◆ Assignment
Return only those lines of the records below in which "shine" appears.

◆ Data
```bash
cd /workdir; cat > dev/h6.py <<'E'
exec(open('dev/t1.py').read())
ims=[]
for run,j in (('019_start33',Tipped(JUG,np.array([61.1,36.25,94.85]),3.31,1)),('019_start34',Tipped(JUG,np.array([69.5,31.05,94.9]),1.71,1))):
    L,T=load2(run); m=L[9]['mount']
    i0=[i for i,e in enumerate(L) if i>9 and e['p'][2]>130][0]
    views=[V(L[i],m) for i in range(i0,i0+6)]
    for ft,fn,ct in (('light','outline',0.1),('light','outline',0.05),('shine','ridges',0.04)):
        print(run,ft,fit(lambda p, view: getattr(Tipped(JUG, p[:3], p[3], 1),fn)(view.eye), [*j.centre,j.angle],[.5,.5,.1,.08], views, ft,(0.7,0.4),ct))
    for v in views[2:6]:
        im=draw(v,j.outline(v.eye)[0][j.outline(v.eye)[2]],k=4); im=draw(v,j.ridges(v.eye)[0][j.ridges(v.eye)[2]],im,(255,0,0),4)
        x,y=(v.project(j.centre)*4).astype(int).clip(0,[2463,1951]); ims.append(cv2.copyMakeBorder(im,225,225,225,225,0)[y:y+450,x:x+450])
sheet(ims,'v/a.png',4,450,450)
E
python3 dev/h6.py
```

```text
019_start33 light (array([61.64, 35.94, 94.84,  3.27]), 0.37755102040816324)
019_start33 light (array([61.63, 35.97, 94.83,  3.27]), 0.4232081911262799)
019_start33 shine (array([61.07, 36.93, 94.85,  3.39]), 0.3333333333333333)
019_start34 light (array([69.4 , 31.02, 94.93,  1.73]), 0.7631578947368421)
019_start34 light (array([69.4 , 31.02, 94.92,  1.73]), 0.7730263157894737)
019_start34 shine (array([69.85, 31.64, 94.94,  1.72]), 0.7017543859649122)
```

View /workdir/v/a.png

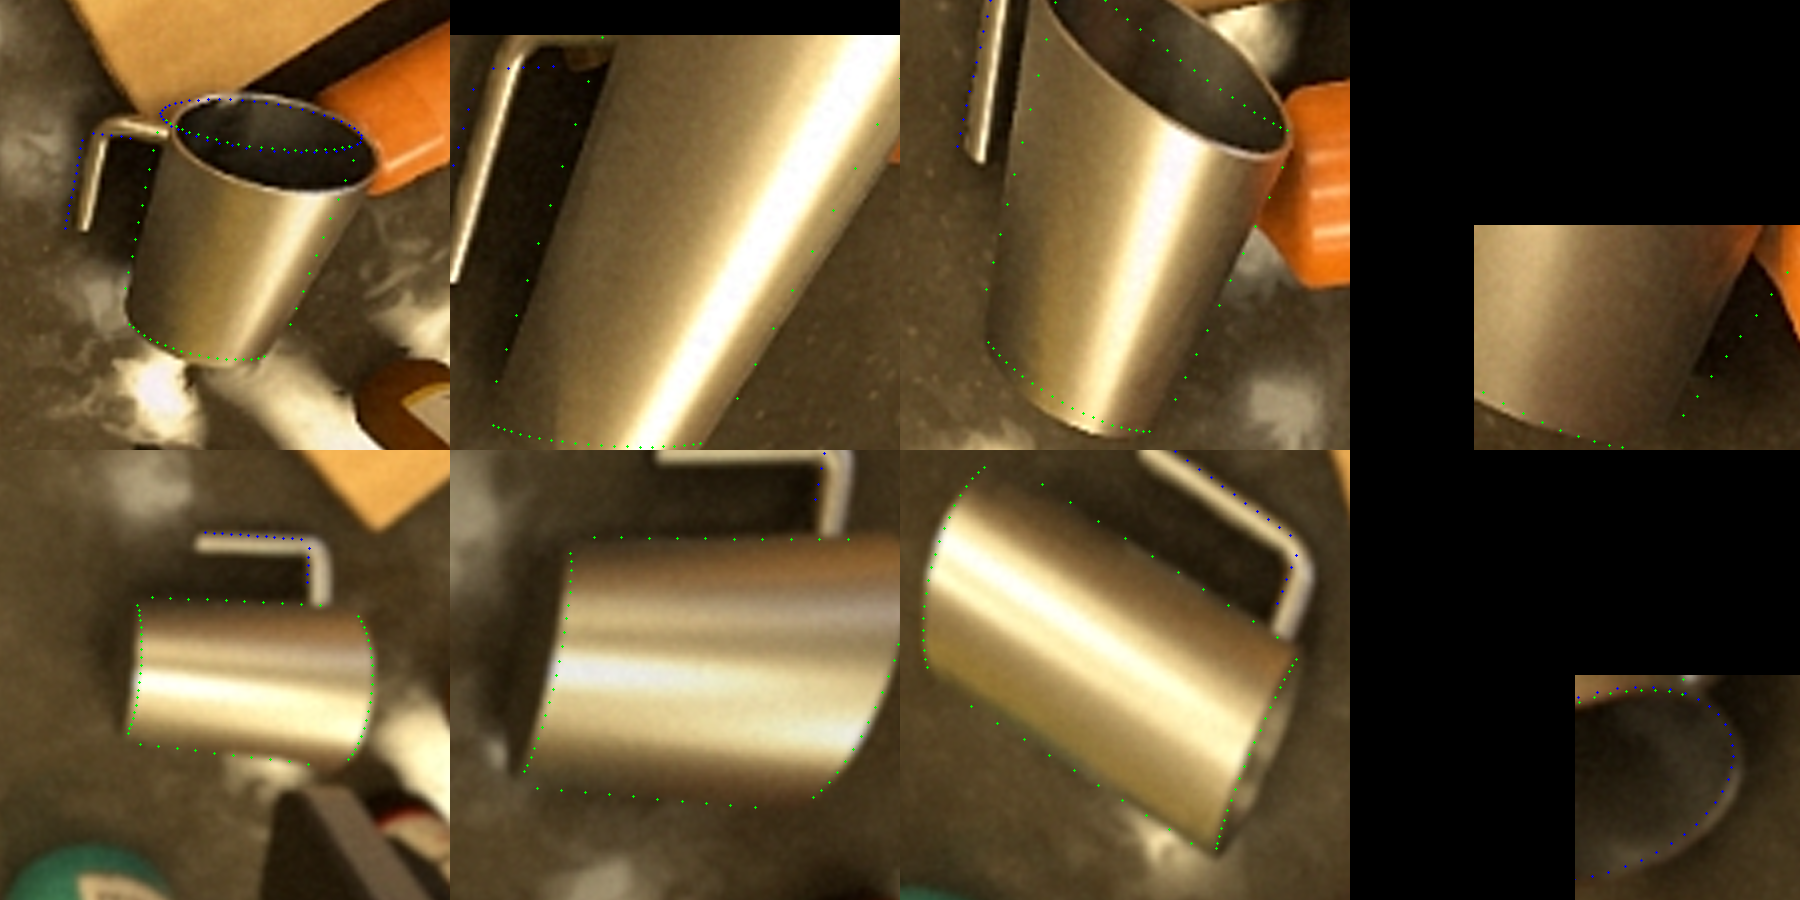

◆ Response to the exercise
    for ft,fn,ct in (('light','outline',0.1),('light','outline',0.05),('shine','ridges',0.04)):
019_start33 shine (array([61.07, 36.93, 94.85,  3.39]), 0.3333333333333333)
019_start34 shine (array([69.85, 31.64, 94.94,  1.72]), 0.7017543859649122)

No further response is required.